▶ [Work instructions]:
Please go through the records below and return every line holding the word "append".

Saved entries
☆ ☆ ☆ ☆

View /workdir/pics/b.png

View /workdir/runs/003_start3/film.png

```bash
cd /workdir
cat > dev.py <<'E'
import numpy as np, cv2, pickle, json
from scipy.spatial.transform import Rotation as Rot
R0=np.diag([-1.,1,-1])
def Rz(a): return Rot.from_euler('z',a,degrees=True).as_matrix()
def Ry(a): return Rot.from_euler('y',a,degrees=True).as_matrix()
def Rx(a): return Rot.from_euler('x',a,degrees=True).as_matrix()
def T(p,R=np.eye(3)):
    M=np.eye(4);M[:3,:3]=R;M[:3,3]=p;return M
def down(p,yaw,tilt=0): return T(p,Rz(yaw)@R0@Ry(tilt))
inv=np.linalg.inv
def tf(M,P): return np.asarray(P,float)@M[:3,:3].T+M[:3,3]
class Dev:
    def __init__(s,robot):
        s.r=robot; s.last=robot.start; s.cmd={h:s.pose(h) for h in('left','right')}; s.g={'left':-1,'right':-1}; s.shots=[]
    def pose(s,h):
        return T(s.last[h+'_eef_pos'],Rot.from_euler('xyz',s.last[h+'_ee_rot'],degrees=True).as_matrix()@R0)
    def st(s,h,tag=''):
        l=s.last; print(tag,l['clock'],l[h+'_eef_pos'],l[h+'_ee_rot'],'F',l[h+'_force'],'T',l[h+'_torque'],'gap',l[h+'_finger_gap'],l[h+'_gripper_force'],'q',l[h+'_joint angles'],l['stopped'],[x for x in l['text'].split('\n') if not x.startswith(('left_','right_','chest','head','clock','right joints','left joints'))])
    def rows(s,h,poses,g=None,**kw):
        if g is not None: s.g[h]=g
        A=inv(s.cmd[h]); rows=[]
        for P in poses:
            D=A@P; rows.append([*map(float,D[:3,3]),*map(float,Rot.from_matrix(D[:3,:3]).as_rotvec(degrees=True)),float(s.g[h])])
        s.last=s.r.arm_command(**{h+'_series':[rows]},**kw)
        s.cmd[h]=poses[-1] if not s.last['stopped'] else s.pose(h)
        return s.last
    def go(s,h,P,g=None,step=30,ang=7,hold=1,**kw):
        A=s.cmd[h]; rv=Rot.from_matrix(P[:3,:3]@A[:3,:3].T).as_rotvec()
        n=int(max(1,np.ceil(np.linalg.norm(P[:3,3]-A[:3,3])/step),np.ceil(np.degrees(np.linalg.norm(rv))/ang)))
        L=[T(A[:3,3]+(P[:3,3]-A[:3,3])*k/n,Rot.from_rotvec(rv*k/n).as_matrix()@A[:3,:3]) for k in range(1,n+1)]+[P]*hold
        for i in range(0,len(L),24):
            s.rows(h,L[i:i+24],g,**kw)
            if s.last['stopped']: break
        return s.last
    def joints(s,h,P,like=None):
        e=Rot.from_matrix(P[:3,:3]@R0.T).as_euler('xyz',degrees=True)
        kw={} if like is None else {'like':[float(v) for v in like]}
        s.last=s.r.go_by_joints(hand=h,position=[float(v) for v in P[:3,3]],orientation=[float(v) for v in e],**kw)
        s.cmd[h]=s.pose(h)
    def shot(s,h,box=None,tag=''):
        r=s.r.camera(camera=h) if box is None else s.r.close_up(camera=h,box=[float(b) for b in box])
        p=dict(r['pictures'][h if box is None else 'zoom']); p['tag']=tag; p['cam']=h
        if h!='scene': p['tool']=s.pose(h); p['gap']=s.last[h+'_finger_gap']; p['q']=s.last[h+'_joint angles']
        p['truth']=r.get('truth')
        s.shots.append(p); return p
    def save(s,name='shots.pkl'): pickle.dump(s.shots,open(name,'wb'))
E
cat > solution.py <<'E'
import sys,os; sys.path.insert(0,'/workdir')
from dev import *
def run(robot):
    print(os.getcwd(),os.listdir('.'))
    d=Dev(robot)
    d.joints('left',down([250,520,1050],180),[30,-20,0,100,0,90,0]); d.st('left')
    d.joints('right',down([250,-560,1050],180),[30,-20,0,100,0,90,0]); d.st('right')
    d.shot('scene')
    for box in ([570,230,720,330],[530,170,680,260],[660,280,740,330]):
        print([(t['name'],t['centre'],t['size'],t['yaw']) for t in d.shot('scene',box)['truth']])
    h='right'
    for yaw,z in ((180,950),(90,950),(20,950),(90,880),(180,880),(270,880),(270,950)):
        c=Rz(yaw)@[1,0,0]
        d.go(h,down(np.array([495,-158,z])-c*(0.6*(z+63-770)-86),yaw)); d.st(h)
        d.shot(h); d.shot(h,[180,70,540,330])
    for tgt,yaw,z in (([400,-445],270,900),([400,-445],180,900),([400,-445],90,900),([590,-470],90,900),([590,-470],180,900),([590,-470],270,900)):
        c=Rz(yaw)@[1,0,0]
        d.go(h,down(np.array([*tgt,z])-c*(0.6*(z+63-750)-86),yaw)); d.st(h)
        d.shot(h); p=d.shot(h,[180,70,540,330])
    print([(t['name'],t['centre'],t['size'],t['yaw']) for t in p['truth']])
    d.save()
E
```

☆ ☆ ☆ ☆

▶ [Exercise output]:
            D=A@P; rows.append([*map(float,D[:3,3]),*map(float,Rot.from_matrix(D[:3,:3]).as_rotvec(degrees=True)),float(s.g[h])])
        s.shots.append(p); return p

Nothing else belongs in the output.